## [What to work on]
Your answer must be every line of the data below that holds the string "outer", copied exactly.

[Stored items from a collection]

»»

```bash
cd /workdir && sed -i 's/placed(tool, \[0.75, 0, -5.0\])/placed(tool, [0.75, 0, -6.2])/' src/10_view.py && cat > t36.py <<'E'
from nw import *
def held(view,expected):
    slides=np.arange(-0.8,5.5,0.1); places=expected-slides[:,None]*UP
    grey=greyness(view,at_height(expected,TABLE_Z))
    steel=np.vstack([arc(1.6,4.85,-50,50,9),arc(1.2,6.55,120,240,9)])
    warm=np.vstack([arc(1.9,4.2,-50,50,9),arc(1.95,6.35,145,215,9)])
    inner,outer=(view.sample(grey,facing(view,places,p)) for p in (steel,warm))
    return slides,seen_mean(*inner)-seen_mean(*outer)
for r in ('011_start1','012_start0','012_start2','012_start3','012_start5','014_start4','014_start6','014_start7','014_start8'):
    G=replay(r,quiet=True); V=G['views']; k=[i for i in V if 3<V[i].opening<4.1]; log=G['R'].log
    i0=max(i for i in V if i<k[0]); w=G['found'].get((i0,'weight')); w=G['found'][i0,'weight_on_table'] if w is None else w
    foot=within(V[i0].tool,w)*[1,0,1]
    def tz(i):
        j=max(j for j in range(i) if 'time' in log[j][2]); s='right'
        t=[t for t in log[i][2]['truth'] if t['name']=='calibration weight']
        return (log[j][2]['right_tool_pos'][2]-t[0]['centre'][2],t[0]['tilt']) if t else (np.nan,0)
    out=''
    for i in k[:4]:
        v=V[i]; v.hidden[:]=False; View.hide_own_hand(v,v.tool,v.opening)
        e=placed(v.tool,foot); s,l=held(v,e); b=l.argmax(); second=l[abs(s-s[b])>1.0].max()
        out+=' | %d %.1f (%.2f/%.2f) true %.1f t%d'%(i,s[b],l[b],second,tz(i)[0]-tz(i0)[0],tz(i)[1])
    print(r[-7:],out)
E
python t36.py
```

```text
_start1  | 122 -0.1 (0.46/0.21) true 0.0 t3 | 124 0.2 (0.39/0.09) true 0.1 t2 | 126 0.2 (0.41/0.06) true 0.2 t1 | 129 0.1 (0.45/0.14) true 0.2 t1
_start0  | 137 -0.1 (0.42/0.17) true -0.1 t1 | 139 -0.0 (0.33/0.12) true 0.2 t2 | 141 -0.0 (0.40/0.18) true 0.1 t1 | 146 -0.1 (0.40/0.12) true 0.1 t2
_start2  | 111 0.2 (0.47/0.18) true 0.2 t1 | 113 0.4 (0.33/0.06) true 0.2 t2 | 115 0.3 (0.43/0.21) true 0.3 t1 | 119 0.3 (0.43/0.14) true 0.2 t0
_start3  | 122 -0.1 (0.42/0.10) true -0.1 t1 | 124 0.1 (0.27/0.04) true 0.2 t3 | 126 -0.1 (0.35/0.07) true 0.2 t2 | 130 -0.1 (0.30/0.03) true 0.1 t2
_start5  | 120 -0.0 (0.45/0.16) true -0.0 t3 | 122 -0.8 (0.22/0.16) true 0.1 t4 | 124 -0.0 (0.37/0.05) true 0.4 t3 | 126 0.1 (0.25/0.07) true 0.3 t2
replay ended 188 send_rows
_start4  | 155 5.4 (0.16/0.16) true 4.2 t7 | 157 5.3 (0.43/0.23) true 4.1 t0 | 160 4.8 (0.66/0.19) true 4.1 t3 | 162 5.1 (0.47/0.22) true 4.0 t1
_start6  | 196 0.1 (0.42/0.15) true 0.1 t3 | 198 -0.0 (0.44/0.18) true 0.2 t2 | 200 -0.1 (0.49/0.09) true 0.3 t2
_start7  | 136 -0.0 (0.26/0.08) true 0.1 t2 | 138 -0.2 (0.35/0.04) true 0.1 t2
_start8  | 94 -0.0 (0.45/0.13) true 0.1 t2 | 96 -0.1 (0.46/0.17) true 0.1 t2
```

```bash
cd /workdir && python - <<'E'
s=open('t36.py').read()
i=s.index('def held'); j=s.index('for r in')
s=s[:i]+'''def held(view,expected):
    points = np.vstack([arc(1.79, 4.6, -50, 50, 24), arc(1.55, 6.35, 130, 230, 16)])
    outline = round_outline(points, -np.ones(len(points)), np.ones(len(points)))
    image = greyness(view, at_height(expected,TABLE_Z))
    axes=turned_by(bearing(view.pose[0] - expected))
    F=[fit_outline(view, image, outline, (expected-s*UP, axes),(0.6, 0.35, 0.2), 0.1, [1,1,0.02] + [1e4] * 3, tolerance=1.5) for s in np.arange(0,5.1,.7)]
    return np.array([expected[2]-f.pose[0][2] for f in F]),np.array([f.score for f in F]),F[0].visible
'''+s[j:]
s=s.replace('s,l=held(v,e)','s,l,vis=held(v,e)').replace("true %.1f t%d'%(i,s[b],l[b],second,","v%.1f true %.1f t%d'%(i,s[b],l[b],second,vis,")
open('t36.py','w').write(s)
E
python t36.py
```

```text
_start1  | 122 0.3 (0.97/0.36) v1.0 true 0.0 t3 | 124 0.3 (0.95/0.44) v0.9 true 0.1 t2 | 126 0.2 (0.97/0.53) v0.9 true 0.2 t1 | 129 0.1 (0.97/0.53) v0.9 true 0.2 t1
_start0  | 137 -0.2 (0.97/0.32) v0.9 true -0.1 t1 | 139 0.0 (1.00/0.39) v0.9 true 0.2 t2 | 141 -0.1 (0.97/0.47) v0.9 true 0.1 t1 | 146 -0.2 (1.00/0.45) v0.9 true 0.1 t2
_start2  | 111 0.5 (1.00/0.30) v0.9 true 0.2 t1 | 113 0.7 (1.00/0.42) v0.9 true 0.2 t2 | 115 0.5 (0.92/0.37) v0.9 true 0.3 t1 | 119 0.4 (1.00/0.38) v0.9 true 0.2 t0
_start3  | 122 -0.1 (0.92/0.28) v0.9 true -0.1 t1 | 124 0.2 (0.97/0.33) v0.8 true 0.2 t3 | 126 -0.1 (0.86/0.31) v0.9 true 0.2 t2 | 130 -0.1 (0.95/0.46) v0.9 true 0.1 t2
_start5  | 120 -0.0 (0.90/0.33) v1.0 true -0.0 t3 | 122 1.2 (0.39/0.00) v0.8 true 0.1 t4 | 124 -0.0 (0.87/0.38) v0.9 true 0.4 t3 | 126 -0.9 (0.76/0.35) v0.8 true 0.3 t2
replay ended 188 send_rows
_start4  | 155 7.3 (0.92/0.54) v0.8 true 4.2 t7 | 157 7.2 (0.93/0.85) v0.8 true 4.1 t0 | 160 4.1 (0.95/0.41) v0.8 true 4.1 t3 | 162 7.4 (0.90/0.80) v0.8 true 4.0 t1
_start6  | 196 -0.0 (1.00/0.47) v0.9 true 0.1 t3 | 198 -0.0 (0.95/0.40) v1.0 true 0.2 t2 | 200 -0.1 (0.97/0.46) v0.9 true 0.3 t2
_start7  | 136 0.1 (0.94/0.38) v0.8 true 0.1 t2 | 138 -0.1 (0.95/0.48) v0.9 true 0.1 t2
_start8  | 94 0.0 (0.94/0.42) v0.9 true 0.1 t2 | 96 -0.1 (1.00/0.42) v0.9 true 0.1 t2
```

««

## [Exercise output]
    inner,outer=(view.sample(grey,facing(view,places,p)) for p in (steel,warm))
    return slides,seen_mean(*inner)-seen_mean(*outer)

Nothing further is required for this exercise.